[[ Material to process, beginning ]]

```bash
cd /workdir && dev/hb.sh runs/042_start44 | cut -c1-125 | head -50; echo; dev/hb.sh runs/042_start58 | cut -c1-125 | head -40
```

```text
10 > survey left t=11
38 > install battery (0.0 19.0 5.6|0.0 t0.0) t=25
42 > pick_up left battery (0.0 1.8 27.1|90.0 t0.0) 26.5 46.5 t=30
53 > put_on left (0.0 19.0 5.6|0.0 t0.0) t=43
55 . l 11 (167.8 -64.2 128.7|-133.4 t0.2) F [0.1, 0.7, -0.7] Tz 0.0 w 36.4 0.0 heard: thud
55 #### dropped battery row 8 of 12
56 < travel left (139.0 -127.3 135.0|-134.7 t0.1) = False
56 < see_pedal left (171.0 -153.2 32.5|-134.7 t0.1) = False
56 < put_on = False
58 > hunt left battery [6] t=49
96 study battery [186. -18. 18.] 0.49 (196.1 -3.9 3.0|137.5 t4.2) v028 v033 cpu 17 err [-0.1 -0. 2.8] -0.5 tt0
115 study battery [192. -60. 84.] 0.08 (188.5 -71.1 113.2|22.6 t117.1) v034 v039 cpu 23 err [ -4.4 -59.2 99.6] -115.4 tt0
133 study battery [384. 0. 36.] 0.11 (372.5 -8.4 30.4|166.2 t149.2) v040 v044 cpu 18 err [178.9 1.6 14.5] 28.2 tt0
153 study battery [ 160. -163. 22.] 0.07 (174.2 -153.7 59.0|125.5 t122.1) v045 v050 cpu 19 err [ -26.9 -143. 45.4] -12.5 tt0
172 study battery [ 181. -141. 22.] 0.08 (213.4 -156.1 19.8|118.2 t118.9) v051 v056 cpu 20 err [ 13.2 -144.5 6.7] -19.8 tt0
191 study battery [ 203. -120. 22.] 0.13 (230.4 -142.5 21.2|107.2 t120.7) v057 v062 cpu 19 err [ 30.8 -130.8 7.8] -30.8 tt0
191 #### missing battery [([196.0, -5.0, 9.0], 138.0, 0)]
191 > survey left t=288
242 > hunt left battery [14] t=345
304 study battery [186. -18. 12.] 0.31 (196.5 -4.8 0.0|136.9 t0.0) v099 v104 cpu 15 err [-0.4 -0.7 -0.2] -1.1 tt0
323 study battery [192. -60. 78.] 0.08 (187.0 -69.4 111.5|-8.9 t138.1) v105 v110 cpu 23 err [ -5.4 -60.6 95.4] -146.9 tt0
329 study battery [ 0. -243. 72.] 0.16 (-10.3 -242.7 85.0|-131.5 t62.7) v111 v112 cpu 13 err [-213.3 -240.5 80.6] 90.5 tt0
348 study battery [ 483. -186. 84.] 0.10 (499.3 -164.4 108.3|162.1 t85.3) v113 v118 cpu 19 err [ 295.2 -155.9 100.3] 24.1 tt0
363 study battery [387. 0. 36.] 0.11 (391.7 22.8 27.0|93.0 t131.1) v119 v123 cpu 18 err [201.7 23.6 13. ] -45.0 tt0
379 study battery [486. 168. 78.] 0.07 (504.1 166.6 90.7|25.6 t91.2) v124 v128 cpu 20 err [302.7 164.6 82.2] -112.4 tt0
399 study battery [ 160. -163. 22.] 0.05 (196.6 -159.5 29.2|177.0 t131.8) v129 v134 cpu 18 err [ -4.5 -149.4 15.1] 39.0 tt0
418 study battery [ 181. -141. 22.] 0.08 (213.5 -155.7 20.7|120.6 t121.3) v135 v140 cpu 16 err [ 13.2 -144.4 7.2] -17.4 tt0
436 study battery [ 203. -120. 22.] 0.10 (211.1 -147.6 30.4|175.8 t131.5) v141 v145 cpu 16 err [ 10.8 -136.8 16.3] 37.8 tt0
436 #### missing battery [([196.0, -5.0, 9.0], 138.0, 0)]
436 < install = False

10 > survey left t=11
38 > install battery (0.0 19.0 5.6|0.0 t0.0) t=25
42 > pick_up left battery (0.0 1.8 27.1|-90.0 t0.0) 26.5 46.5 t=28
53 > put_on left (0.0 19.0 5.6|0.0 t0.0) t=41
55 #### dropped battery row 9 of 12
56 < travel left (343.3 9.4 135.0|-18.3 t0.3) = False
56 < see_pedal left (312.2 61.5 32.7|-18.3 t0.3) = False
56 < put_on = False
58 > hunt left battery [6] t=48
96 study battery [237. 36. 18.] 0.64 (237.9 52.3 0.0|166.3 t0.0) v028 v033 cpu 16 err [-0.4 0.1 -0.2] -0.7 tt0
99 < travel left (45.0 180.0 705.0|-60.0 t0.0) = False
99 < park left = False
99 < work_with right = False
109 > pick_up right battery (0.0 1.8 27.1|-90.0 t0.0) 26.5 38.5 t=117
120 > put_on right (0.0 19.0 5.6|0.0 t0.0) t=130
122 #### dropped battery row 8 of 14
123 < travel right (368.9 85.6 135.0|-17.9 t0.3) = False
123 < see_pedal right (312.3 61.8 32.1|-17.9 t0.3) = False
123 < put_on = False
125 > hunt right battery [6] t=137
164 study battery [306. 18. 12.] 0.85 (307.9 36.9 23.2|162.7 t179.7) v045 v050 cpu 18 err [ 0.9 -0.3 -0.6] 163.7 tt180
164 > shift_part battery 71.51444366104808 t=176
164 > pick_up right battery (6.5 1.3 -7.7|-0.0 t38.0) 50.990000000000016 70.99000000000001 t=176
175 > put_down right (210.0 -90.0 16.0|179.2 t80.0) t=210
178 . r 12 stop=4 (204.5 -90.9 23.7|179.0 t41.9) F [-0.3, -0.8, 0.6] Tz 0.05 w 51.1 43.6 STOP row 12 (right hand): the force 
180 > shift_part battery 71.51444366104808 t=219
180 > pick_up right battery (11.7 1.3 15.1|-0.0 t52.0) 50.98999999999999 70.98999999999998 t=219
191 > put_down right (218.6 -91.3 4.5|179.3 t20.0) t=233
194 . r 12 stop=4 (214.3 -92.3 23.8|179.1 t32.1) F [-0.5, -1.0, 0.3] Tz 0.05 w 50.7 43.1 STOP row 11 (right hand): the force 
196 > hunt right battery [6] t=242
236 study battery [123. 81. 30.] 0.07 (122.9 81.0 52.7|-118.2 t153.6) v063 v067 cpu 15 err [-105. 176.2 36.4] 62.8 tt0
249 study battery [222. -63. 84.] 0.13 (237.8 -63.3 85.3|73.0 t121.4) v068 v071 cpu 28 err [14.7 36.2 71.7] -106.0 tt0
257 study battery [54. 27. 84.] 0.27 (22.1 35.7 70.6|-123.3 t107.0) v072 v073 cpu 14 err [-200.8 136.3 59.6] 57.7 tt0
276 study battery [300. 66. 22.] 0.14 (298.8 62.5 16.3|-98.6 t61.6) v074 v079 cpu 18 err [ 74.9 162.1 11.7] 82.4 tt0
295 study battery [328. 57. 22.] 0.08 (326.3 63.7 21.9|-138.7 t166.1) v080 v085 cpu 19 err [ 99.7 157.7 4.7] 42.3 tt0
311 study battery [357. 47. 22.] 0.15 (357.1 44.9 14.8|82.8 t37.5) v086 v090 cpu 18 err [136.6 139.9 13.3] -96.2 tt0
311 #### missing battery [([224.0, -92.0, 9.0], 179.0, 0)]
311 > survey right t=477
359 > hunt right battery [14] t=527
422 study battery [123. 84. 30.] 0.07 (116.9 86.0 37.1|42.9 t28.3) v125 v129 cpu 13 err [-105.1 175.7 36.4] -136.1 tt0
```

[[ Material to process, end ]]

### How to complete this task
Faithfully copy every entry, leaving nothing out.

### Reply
```bash
cd /workdir && dev/hb.sh runs/042_start44 | cut -c1-125 | head -50; echo; dev/hb.sh runs/042_start58 | cut -c1-125 | head -40
```

```text
10 > survey left t=11
38 > install battery (0.0 19.0 5.6|0.0 t0.0) t=25
42 > pick_up left battery (0.0 1.8 27.1|90.0 t0.0) 26.5 46.5 t=30
53 > put_on left (0.0 19.0 5.6|0.0 t0.0) t=43
55 . l 11 (167.8 -64.2 128.7|-133.4 t0.2) F [0.1, 0.7, -0.7] Tz 0.0 w 36.4 0.0 heard: thud
55 #### dropped battery row 8 of 12
56 < travel left (139.0 -127.3 135.0|-134.7 t0.1) = False
56 < see_pedal left (171.0 -153.2 32.5|-134.7 t0.1) = False
56 < put_on = False
58 > hunt left battery [6] t=49
96 study battery [186. -18. 18.] 0.49 (196.1 -3.9 3.0|137.5 t4.2) v028 v033 cpu 17 err [-0.1 -0. 2.8] -0.5 tt0
115 study battery [192. -60. 84.] 0.08 (188.5 -71.1 113.2|22.6 t117.1) v034 v039 cpu 23 err [ -4.4 -59.2 99.6] -115.4 tt0
133 study battery [384. 0. 36.] 0.11 (372.5 -8.4 30.4|166.2 t149.2) v040 v044 cpu 18 err [178.9 1.6 14.5] 28.2 tt0
153 study battery [ 160. -163. 22.] 0.07 (174.2 -153.7 59.0|125.5 t122.1) v045 v050 cpu 19 err [ -26.9 -143. 45.4] -12.5 tt0
172 study battery [ 181. -141. 22.] 0.08 (213.4 -156.1 19.8|118.2 t118.9) v051 v056 cpu 20 err [ 13.2 -144.5 6.7] -19.8 tt0
191 study battery [ 203. -120. 22.] 0.13 (230.4 -142.5 21.2|107.2 t120.7) v057 v062 cpu 19 err [ 30.8 -130.8 7.8] -30.8 tt0
191 #### missing battery [([196.0, -5.0, 9.0], 138.0, 0)]
191 > survey left t=288
242 > hunt left battery [14] t=345
304 study battery [186. -18. 12.] 0.31 (196.5 -4.8 0.0|136.9 t0.0) v099 v104 cpu 15 err [-0.4 -0.7 -0.2] -1.1 tt0
323 study battery [192. -60. 78.] 0.08 (187.0 -69.4 111.5|-8.9 t138.1) v105 v110 cpu 23 err [ -5.4 -60.6 95.4] -146.9 tt0
329 study battery [ 0. -243. 72.] 0.16 (-10.3 -242.7 85.0|-131.5 t62.7) v111 v112 cpu 13 err [-213.3 -240.5 80.6] 90.5 tt0
348 study battery [ 483. -186. 84.] 0.10 (499.3 -164.4 108.3|162.1 t85.3) v113 v118 cpu 19 err [ 295.2 -155.9 100.3] 24.1 tt0
363 study battery [387. 0. 36.] 0.11 (391.7 22.8 27.0|93.0 t131.1) v119 v123 cpu 18 err [201.7 23.6 13. ] -45.0 tt0
379 study battery [486. 168. 78.] 0.07 (504.1 166.6 90.7|25.6 t91.2) v124 v128 cpu 20 err [302.7 164.6 82.2] -112.4 tt0
399 study battery [ 160. -163. 22.] 0.05 (196.6 -159.5 29.2|177.0 t131.8) v129 v134 cpu 18 err [ -4.5 -149.4 15.1] 39.0 tt0
418 study battery [ 181. -141. 22.] 0.08 (213.5 -155.7 20.7|120.6 t121.3) v135 v140 cpu 16 err [ 13.2 -144.4 7.2] -17.4 tt0
436 study battery [ 203. -120. 22.] 0.10 (211.1 -147.6 30.4|175.8 t131.5) v141 v145 cpu 16 err [ 10.8 -136.8 16.3] 37.8 tt0
436 #### missing battery [([196.0, -5.0, 9.0], 138.0, 0)]
436 < install = False

10 > survey left t=11
38 > install battery (0.0 19.0 5.6|0.0 t0.0) t=25
42 > pick_up left battery (0.0 1.8 27.1|-90.0 t0.0) 26.5 46.5 t=28
53 > put_on left (0.0 19.0 5.6|0.0 t0.0) t=41
55 #### dropped battery row 9 of 12
56 < travel left (343.3 9.4 135.0|-18.3 t0.3) = False
56 < see_pedal left (312.2 61.5 32.7|-18.3 t0.3) = False
56 < put_on = False
58 > hunt left battery [6] t=48
96 study battery [237. 36. 18.] 0.64 (237.9 52.3 0.0|166.3 t0.0) v028 v033 cpu 16 err [-0.4 0.1 -0.2] -0.7 tt0
99 < travel left (45.0 180.0 705.0|-60.0 t0.0) = False
99 < park left = False
99 < work_with right = False
109 > pick_up right battery (0.0 1.8 27.1|-90.0 t0.0) 26.5 38.5 t=117
120 > put_on right (0.0 19.0 5.6|0.0 t0.0) t=130
122 #### dropped battery row 8 of 14
123 < travel right (368.9 85.6 135.0|-17.9 t0.3) = False
123 < see_pedal right (312.3 61.8 32.1|-17.9 t0.3) = False
123 < put_on = False
125 > hunt right battery [6] t=137
164 study battery [306. 18. 12.] 0.85 (307.9 36.9 23.2|162.7 t179.7) v045 v050 cpu 18 err [ 0.9 -0.3 -0.6] 163.7 tt180
164 > shift_part battery 71.51444366104808 t=176
164 > pick_up right battery (6.5 1.3 -7.7|-0.0 t38.0) 50.990000000000016 70.99000000000001 t=176
175 > put_down right (210.0 -90.0 16.0|179.2 t80.0) t=210
178 . r 12 stop=4 (204.5 -90.9 23.7|179.0 t41.9) F [-0.3, -0.8, 0.6] Tz 0.05 w 51.1 43.6 STOP row 12 (right hand): the force 
180 > shift_part battery 71.51444366104808 t=219
180 > pick_up right battery (11.7 1.3 15.1|-0.0 t52.0) 50.98999999999999 70.98999999999998 t=219
191 > put_down right (218.6 -91.3 4.5|179.3 t20.0) t=233
194 . r 12 stop=4 (214.3 -92.3 23.8|179.1 t32.1) F [-0.5, -1.0, 0.3] Tz 0.05 w 50.7 43.1 STOP row 11 (right hand): the force 
196 > hunt right battery [6] t=242
236 study battery [123. 81. 30.] 0.07 (122.9 81.0 52.7|-118.2 t153.6) v063 v067 cpu 15 err [-105. 176.2 36.4] 62.8 tt0
249 study battery [222. -63. 84.] 0.13 (237.8 -63.3 85.3|73.0 t121.4) v068 v071 cpu 28 err [14.7 36.2 71.7] -106.0 tt0
257 study battery [54. 27. 84.] 0.27 (22.1 35.7 70.6|-123.3 t107.0) v072 v073 cpu 14 err [-200.8 136.3 59.6] 57.7 tt0
276 study battery [300. 66. 22.] 0.14 (298.8 62.5 16.3|-98.6 t61.6) v074 v079 cpu 18 err [ 74.9 162.1 11.7] 82.4 tt0
295 study battery [328. 57. 22.] 0.08 (326.3 63.7 21.9|-138.7 t166.1) v080 v085 cpu 19 err [ 99.7 157.7 4.7] 42.3 tt0
311 study battery [357. 47. 22.] 0.15 (357.1 44.9 14.8|82.8 t37.5) v086 v090 cpu 18 err [136.6 139.9 13.3] -96.2 tt0
311 #### missing battery [([224.0, -92.0, 9.0], 179.0, 0)]
311 > survey right t=477
359 > hunt right battery [14] t=527
422 study battery [123. 84. 30.] 0.07 (116.9 86.0 37.1|42.9 t28.3) v125 v129 cpu 13 err [-105.1 175.7 36.4] -136.1 tt0
```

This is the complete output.